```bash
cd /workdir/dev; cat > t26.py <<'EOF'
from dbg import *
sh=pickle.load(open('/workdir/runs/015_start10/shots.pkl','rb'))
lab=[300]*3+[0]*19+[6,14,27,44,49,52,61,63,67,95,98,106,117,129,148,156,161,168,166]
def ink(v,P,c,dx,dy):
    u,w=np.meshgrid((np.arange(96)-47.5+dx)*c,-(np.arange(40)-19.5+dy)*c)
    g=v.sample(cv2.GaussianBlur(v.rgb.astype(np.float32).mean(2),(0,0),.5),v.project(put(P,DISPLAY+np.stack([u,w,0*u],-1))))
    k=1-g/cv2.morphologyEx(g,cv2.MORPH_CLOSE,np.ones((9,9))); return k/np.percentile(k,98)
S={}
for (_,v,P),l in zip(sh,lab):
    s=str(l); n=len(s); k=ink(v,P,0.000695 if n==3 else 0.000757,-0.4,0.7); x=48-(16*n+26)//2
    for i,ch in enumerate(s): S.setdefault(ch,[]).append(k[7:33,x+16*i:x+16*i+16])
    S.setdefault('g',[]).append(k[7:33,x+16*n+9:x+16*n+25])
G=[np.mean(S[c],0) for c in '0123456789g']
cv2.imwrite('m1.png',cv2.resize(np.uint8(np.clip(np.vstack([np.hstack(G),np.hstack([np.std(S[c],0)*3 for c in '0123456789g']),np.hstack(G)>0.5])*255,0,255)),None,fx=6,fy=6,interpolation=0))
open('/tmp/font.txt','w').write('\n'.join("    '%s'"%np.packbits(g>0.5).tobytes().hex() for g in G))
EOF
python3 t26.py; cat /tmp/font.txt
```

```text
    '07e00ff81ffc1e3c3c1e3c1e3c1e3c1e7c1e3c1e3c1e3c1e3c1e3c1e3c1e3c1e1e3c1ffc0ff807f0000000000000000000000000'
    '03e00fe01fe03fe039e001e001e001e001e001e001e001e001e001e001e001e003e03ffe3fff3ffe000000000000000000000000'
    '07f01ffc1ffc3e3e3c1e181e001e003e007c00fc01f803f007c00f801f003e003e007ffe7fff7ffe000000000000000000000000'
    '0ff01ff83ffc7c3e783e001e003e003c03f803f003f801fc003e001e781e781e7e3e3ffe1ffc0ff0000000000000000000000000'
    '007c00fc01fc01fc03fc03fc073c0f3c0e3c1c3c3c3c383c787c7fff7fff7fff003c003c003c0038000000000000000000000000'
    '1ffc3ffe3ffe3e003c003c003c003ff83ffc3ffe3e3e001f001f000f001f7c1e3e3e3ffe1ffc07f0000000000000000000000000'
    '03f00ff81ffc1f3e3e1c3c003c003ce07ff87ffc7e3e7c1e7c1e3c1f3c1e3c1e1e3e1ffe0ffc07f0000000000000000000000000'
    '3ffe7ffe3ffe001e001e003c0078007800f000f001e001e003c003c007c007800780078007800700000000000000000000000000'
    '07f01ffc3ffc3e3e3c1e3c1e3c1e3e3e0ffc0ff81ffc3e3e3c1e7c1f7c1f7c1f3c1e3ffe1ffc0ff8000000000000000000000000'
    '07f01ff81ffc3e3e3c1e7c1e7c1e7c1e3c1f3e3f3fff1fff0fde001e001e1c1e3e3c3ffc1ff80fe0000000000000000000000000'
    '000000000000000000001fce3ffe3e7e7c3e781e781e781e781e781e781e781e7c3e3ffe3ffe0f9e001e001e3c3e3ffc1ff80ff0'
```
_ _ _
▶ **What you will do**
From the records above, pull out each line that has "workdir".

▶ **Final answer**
cd /workdir/dev; cat > t26.py <<'EOF'
sh=pickle.load(open('/workdir/runs/015_start10/shots.pkl','rb'))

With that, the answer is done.